A brief Explanation of the Royal Arch Jewel

The Royal Arch Jewel is arguably the most important of all Masonic Jewels. After Exaltation, which includes a brief description, for most Companions the matter ends there and the Jewel becomes just another piece of Masonic regalia which is a pity. By explaining the complex meaning and symbolism of the Jewel in simple terms we will achieve more knowledge and a better understanding.

The Outline Shape of the Jewel

Let us start to examine the Jewel by looking at its basic shape.

It consists of two concentric circles, the outer one symbolising Eternity and the inner one the Deity. Inside the two circles are two interlaced equilateral triangles at whose centre is another triangle, with a background of rays, symbolising the Creator, and a pair of Compasses opened over the Globe, symbolising the Great Architect of the Universe.

The interlaced triangles remind us of our twofold spiritual and material nature. At the bottom of the Jewel is a scroll on which is depicted another circle with a Triple Tau inside it.

The Reverse of the Jewel

On the reverse of the Jewel, beneath the circle containing the Triple Tau, is a scroll with the word ‘Exalted’ engraved on it and spaces for the date of Exaltation and the name or number of the Chapter to be added.

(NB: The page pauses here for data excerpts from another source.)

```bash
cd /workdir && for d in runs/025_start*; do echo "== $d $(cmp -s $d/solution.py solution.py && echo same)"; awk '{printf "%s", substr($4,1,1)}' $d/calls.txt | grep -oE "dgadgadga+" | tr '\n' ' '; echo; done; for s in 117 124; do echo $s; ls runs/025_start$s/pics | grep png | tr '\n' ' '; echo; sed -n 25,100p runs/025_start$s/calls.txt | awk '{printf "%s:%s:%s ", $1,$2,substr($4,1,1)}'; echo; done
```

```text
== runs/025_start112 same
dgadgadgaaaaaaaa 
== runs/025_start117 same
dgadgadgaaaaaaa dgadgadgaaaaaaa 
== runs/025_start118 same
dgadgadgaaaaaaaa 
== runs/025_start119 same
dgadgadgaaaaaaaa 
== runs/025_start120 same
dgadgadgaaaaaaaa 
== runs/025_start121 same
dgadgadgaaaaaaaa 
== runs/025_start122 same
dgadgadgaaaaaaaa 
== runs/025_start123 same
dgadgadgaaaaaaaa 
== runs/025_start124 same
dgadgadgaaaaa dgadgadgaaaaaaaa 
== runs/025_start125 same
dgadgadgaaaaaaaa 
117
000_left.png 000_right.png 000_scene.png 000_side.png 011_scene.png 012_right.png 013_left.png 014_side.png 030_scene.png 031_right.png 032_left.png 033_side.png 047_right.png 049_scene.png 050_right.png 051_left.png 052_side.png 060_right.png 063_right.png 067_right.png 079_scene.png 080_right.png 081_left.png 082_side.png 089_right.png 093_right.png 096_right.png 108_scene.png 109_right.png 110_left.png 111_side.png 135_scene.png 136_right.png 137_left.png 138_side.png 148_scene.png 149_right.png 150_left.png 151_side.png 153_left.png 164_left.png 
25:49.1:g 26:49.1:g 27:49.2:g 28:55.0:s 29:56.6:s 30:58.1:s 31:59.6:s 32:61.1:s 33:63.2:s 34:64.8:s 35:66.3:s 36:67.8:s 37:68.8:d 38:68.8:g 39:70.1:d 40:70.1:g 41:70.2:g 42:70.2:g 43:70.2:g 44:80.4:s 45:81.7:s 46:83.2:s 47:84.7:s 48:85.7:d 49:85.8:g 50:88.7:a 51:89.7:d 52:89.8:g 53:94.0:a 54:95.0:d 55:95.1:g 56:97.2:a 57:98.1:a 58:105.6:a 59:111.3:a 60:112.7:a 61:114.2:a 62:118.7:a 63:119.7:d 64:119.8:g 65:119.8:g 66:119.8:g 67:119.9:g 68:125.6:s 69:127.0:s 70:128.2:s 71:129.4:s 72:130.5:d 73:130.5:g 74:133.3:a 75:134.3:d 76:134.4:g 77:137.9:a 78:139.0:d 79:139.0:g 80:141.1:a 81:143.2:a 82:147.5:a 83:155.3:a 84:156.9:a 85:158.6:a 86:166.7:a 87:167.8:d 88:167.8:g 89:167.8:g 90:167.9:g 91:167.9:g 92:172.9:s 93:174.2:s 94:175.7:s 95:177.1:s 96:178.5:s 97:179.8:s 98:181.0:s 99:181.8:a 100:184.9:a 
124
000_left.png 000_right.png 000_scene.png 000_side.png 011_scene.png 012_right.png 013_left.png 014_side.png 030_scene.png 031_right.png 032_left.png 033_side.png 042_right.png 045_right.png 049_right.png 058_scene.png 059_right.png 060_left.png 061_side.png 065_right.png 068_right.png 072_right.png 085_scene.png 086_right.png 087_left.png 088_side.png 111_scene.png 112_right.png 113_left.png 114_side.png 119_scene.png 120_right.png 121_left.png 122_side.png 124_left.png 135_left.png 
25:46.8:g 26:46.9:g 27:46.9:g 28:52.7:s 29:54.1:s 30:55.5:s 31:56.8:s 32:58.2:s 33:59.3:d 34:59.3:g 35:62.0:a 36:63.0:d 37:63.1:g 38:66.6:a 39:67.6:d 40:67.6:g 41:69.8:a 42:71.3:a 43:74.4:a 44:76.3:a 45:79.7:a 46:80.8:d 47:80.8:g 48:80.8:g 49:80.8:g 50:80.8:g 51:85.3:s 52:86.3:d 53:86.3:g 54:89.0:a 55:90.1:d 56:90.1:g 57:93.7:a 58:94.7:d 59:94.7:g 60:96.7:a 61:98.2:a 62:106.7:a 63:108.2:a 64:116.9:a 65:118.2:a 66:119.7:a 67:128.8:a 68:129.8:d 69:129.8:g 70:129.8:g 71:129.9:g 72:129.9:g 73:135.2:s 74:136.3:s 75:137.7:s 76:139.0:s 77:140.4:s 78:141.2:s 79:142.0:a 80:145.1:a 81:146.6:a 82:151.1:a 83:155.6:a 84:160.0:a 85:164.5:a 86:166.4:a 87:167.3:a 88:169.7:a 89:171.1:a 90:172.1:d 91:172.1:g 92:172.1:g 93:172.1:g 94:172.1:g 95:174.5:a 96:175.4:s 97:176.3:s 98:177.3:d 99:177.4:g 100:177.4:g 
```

Between the two concentric circles there is engraved a double Latin triad: ‘Deo, Regi, Fratribus’ and ‘Honor, Fidelitas, Benevolentia’. They are to be read conjointly, to produce the following translations: ‘Deo Honor’ (To God, Honour), ‘Regi Fidelitas’ (To the King, Fidelity) and ‘Fratribus Benevolentia’ (To the Brethren, Love).

The inspiration for these words is the ‘Regius Poem’, a cherished 14th century manuscript which is in the Grand Lodge’s Library. The poem is in English that has been translated into Latin for the Jewel.

The final inscription on the reverse of the Jewel is in the form of another double triad on the interlaced triangles: ‘Concord, Truth, Peace’ on one and ‘Wisdom, Strength, Beauty’ on the other. The meaning of the first is obvious as for the second, some claim it refers to the Wisdom of King Solomon, the Strength of Hiram, King of Tyre and the Beauty created by Hiram Abiff.

The Obverse (Front) of the Jewel

On the scroll are engraved the Latin words: ‘Nil nisi clavis deest’ (‘Nothing is wanting but the key’) and between the two concentric circles: ‘Si talia jungere possis sit tibe scire satis’ (‘If thou canst understand what follows thou knowest enough’). On the interlaced triangles there is again a double triad, but the triad on the second triangle is incomplete.
The triangle with its apex pointing upwards is the spiritual triangle having on its base the inscription: ‘We have found’ in English, repeated in Greek (‘Εχουμε βρει’) and Latin (‘Invenimus’) on the other sides of the triangle, the triangle with its apex pointing downwards is the material triangle: its base is blank and on one of the other sides is ‘Cultor Dei’ (‘Worshipper of God’) and on the other ‘Cives Mundi’ (‘Citizen of the World’).